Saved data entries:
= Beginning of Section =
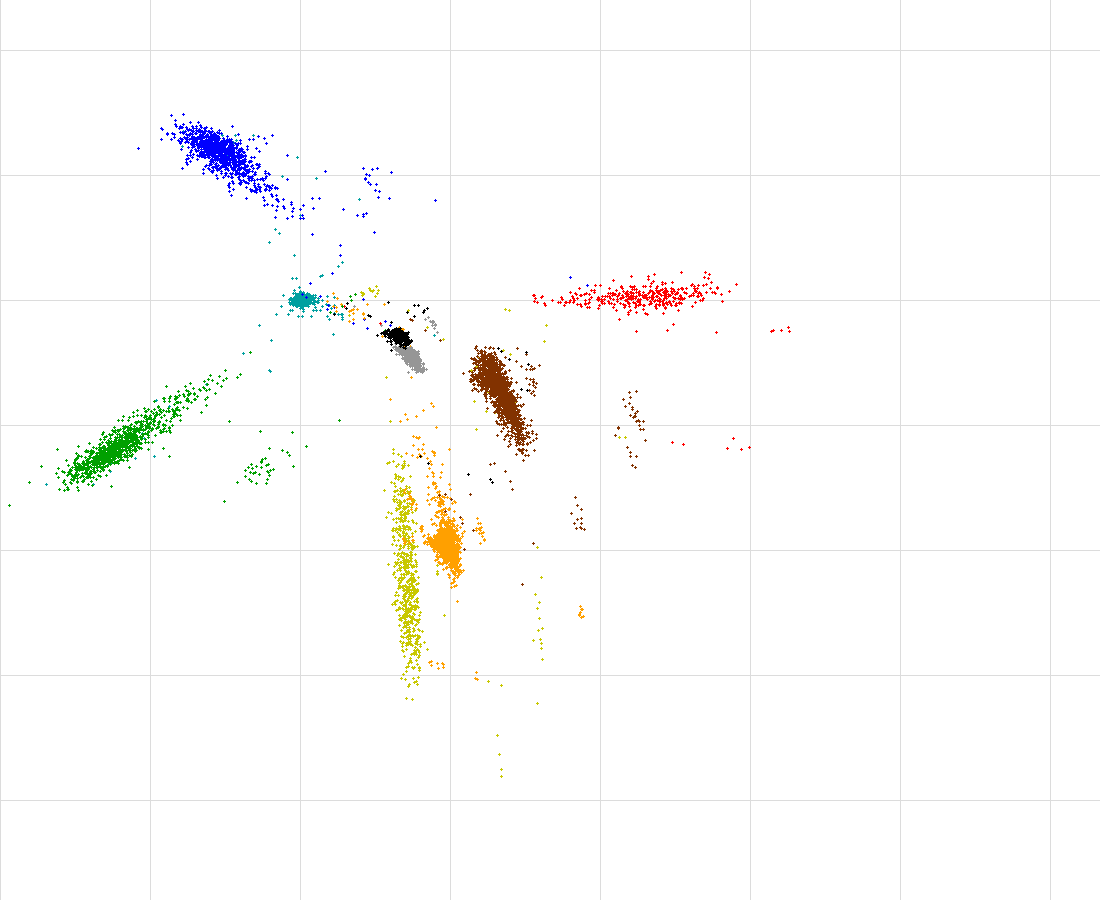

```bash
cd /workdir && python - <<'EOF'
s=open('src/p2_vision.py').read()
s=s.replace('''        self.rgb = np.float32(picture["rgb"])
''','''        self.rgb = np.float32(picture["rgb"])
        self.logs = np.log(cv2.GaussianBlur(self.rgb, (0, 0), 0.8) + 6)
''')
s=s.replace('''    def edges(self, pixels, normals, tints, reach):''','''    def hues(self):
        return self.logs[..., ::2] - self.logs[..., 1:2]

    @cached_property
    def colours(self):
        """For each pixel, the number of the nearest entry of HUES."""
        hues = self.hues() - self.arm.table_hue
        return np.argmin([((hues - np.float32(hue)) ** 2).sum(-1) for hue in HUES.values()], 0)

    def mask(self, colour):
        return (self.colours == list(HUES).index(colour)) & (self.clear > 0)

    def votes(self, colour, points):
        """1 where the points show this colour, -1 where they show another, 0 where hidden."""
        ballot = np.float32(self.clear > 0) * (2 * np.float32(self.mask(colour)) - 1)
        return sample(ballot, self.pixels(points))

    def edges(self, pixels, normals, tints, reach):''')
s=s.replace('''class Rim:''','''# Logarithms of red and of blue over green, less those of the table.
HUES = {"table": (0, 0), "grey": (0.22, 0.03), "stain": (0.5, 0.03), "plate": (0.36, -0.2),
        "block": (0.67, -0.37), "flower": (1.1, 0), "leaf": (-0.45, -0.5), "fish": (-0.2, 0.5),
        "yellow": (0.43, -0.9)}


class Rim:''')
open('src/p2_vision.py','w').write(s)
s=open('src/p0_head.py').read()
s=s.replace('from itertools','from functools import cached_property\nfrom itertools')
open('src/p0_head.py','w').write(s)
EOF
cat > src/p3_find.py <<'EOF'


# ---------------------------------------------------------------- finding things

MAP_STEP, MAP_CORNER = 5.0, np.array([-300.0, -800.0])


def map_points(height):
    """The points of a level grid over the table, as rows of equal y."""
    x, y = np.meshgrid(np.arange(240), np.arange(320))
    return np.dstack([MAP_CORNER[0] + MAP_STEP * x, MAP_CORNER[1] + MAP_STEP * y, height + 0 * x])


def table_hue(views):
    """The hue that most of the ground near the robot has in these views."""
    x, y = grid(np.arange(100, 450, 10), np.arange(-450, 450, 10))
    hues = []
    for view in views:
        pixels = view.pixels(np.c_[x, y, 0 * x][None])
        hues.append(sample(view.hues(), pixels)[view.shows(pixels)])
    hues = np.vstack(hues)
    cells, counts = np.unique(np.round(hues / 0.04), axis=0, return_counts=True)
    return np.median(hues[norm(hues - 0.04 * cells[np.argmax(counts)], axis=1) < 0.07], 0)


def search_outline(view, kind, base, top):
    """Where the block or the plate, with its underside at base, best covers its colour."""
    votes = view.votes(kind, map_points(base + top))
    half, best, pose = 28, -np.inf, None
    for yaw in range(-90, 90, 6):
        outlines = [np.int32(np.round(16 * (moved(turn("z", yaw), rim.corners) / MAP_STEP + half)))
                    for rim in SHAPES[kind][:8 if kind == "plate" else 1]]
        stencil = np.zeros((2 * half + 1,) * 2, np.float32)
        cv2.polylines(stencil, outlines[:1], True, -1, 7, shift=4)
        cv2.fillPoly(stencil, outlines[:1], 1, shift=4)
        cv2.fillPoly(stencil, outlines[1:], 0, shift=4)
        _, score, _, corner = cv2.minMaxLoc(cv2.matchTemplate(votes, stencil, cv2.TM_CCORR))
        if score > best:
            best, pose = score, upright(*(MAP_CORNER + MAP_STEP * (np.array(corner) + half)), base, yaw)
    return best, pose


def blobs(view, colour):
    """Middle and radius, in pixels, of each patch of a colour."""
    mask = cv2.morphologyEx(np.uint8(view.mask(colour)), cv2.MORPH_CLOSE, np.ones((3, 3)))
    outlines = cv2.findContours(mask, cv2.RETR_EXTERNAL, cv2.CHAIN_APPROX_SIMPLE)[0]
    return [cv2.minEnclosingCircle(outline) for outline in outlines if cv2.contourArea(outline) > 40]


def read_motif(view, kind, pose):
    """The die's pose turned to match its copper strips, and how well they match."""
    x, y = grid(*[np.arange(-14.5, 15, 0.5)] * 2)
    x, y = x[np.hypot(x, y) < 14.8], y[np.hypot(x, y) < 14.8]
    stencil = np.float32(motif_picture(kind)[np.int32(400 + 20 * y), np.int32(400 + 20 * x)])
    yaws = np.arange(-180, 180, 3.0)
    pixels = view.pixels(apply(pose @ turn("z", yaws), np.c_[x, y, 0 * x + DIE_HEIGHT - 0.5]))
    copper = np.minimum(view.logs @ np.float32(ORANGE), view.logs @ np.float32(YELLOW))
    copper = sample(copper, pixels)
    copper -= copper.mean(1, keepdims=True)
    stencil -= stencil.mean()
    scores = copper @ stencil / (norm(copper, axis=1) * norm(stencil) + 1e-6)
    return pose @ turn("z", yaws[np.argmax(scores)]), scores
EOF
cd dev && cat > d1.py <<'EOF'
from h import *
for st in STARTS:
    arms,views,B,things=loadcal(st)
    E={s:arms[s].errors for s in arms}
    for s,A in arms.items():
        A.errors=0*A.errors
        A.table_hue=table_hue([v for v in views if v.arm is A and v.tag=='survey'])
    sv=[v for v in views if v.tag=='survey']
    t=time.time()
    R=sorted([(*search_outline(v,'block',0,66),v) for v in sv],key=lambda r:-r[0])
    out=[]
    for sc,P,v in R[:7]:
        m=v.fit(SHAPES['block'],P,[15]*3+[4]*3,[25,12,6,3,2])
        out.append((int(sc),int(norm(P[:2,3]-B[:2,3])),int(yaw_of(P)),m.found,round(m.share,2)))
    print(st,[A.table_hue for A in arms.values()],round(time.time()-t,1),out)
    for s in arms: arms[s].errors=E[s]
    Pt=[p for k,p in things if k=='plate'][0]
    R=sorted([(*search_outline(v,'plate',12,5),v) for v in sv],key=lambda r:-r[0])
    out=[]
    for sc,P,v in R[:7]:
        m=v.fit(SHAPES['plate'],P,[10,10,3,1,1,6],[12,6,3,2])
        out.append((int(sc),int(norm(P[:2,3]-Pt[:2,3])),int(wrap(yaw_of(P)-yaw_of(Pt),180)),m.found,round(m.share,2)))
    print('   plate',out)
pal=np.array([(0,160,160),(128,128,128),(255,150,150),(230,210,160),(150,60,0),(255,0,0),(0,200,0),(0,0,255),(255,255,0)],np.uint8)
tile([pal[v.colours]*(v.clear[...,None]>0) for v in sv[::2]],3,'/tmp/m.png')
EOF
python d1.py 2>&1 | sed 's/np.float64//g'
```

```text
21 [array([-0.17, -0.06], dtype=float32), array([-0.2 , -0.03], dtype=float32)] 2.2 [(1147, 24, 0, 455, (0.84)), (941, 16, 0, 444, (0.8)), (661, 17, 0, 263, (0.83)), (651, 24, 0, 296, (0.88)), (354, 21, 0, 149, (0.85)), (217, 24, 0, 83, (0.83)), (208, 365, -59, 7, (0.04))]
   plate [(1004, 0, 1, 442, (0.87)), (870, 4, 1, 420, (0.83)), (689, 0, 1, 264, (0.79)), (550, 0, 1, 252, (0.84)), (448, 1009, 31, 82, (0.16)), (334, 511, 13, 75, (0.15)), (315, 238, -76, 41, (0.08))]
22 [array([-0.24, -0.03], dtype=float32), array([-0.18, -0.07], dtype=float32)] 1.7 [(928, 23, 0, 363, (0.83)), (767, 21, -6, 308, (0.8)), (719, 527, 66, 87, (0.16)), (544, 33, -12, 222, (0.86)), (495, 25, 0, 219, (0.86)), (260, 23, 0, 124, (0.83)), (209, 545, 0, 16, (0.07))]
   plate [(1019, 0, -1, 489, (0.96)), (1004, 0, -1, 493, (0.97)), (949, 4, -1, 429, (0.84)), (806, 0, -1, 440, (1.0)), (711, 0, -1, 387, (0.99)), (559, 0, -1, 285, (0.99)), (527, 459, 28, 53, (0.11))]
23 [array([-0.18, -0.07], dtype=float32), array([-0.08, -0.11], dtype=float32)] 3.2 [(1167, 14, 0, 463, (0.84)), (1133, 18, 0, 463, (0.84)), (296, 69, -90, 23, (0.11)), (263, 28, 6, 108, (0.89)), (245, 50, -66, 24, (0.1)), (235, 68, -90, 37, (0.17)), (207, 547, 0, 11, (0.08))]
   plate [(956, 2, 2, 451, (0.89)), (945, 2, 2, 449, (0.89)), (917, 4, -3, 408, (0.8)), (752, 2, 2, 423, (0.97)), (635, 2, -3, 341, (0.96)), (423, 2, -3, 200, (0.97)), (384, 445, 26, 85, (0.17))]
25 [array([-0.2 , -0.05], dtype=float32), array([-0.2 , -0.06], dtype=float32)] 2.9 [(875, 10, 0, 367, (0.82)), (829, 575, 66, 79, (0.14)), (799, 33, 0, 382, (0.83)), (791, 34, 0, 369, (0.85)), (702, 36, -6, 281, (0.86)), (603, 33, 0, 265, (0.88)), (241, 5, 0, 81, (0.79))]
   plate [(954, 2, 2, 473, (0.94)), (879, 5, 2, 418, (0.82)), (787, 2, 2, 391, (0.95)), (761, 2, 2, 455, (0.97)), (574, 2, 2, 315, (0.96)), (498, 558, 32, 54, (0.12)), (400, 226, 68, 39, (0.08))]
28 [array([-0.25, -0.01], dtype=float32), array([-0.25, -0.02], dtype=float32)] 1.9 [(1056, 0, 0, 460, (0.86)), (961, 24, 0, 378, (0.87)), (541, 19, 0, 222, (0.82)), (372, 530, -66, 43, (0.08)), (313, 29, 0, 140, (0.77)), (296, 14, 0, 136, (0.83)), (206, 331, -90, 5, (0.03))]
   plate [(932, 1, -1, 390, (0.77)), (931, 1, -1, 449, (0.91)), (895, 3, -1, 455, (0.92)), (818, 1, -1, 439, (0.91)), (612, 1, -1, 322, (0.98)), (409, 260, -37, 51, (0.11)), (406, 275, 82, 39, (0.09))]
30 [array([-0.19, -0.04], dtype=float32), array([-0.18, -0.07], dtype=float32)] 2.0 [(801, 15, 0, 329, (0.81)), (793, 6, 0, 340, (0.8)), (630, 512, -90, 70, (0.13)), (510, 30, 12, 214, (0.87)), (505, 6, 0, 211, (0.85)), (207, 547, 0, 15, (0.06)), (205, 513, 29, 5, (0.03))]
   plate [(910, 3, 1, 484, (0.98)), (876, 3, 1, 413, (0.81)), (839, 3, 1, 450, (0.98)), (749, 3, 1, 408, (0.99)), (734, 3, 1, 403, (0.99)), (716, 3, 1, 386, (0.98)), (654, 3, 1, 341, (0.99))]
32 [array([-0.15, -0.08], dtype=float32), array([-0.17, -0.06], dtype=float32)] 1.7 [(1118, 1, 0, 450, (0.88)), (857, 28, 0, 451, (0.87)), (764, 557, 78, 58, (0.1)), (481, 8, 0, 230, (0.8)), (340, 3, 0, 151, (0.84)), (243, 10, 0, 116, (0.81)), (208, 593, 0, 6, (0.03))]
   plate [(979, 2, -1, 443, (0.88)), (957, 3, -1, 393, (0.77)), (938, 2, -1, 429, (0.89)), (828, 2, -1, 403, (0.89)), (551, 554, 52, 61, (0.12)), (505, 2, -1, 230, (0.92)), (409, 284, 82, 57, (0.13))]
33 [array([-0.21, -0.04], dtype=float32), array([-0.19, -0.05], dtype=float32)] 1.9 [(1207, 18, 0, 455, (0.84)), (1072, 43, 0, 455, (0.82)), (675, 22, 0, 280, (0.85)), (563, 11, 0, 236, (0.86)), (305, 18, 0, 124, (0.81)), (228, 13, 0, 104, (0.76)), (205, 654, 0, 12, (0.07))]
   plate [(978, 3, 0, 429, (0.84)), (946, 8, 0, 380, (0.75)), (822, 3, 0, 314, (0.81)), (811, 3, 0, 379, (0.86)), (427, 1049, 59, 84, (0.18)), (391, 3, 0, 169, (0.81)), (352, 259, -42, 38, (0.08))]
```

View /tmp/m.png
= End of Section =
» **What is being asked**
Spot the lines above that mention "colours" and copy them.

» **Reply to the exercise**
    def colours(self):
        return (self.colours == list(HUES).index(colour)) & (self.clear > 0)
tile([pal[v.colours]*(v.clear[...,None]>0) for v in sv[::2]],3,'/tmp/m.png')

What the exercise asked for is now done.